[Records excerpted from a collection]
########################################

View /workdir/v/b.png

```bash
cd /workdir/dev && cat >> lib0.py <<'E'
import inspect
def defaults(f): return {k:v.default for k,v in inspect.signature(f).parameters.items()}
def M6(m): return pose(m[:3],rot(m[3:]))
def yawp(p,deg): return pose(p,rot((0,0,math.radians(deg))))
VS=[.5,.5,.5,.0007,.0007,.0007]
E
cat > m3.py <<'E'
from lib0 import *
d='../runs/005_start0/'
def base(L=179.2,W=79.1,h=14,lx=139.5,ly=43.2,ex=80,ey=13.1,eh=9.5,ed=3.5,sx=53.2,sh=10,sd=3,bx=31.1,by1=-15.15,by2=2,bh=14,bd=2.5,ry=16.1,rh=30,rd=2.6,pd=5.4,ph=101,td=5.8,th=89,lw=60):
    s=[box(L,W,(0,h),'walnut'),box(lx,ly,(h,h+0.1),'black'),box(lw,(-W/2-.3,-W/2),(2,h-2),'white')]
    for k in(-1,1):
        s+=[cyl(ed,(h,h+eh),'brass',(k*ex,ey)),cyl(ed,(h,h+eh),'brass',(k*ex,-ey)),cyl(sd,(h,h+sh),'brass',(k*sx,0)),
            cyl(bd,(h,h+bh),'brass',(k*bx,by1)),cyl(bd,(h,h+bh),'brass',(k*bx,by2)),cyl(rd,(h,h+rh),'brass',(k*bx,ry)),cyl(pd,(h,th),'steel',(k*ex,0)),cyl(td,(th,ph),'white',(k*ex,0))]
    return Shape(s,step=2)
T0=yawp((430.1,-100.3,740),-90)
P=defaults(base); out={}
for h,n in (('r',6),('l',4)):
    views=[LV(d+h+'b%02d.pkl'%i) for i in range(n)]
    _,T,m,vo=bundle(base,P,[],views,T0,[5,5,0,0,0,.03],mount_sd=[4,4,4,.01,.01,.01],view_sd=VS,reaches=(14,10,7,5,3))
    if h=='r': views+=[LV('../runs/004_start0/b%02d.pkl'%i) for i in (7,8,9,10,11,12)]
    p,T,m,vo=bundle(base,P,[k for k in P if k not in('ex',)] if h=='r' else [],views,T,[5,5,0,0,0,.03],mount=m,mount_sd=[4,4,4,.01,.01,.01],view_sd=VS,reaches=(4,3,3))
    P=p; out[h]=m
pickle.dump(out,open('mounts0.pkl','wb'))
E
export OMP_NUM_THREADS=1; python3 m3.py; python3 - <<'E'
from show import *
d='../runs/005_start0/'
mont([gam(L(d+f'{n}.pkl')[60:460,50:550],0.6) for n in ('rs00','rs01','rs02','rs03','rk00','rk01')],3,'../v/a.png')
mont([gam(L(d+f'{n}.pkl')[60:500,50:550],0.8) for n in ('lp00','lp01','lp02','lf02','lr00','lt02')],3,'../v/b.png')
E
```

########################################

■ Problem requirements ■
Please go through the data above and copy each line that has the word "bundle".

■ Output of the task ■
    _,T,m,vo=bundle(base,P,[],views,T0,[5,5,0,0,0,.03],mount_sd=[4,4,4,.01,.01,.01],view_sd=VS,reaches=(14,10,7,5,3))
    p,T,m,vo=bundle(base,P,[k for k in P if k not in('ex',)] if h=='r' else [],views,T,[5,5,0,0,0,.03],mount=m,mount_sd=[4,4,4,.01,.01,.01],view_sd=VS,reaches=(4,3,3))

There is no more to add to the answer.